There are many reasons economic immigrants come to this nation—driven out of their home countries by bad trade deals that fail to consider the impact on workers or because they are fleeing unfettered corporate greed that seeks out impoverished nations to pay the lowest possible wages. Last week in this spot, I took a look at why border crossings start in the boardroom.

http://www.chicagotribune.com/news/nationworld/chi-sun_guest1111nov11,0,2104357.story


Once in the United States, immigrants are ripe for employer exploitation—and many U.S. employers don’t hesitate to do so.

In the past several years, nine farm workers died working the tobacco fields of North Carolina. Thousands more suffer work-related sicknesses from heat and chemicals from the tobacco, according to the Farm Labor Organizing Committee (FLOC). Last fall, hundreds of tobacco workers rallied at the headquarters of tobacco giant R.J. Reynolds to demand safer working conditions and fair treatment.

This week, a six-part series in the Charlotte (N.C.) Observer describes the horrifying conditions of poultry workers, most of whom are immigrants. Reporters spent 22 months investigating the House of Raeford chicken and turkey processing plant and found the workers must endure long hours, painful injuries and are denied medical care.

Day after day, poultry workers are cut by knives, burned by chemicals or hurt by repetitive work, according to dozens of injury logs compiled by plants across the South.

Because many workers are illegal immigrants and can’t afford private care, their health rests largely with company medical workers.

Those in-house attendants are supposed to help workers heal. Instead, some have prevented workers from receiving medical care that would cost the company money, an Observer investigation has found. And in some instances, the treatments they provide can do more harm than good.

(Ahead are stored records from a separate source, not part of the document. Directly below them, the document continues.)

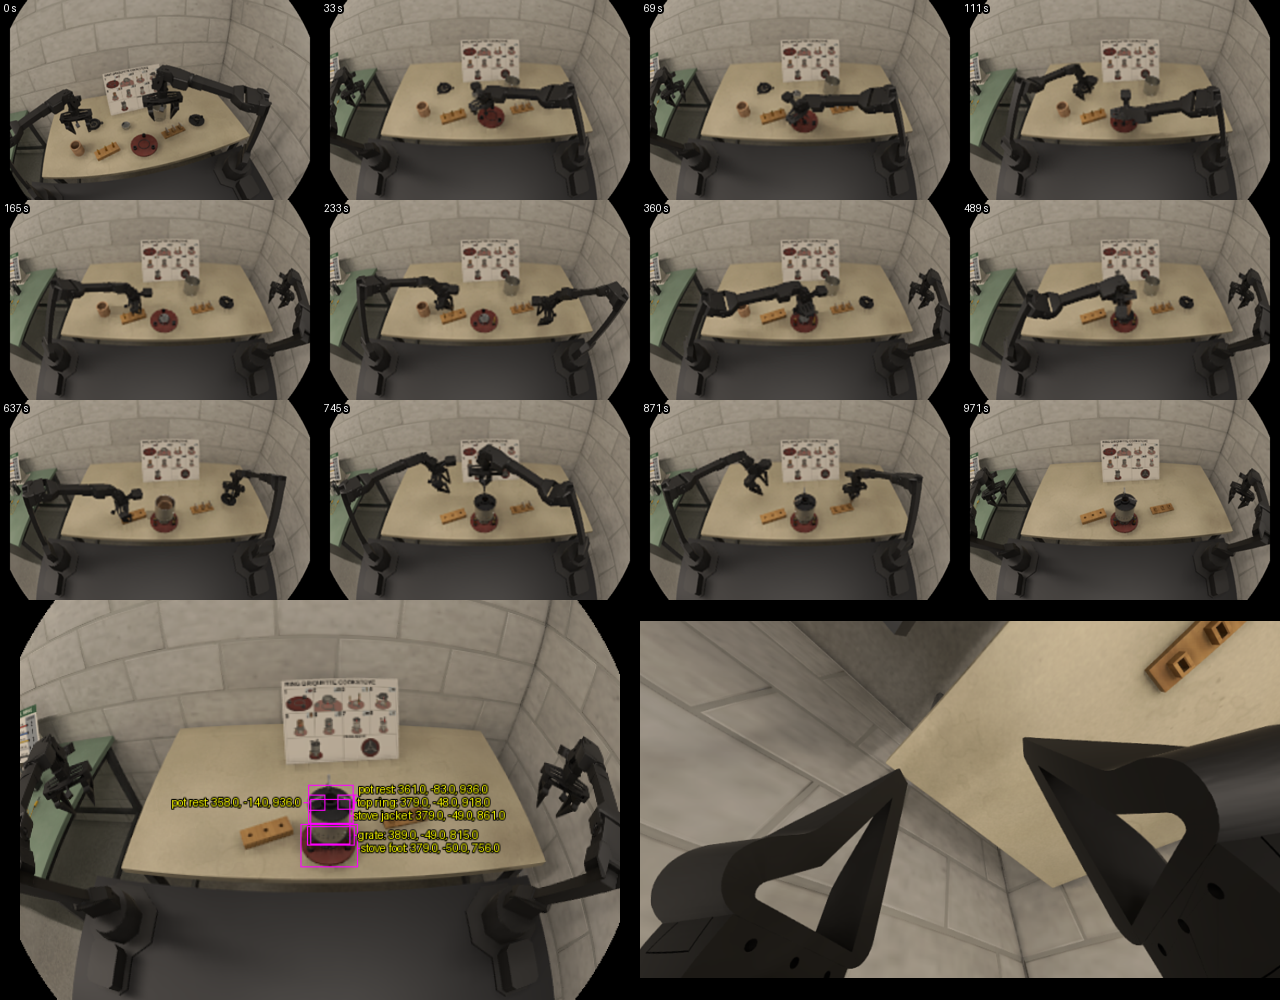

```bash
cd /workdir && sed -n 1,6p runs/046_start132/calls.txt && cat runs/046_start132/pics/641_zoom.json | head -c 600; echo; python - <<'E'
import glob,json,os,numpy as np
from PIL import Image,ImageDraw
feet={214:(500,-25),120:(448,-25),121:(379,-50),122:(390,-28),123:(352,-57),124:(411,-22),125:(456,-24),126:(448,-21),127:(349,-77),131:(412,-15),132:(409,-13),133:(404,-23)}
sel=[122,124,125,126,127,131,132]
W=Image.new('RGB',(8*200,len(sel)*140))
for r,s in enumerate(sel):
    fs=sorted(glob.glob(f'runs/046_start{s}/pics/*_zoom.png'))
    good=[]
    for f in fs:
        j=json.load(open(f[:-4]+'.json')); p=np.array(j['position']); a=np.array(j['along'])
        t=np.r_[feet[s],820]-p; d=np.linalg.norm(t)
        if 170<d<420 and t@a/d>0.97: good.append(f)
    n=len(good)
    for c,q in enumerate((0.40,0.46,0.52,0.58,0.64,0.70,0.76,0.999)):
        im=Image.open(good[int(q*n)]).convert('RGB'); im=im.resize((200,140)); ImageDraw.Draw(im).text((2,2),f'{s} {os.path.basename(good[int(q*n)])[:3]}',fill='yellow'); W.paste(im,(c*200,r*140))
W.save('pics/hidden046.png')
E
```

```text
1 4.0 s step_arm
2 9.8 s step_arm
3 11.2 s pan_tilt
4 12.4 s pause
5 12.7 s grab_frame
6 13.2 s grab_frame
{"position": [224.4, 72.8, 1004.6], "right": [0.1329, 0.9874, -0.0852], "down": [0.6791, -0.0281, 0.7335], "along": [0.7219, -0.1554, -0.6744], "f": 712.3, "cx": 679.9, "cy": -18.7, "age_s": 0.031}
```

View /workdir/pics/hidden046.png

A 2005 AFL-CIO report found that the share of fatal occupational injuries for foreign-born workers increased by 43 percent between 1996 and 2000, even though employment for that group increased by 22 percent. Less than one-third of the costs of occupational illnesses and injuries are paid for by employer-funded workers’ compensation—with taxpayers picking up nearly 20 percent of the tab through Medicaid and Medicare. Injured workers and their families pay the largest share, according to Immigrant Workers at Risk: The Urgent Need for Improved Workplace Safety and Health Policies and Programs.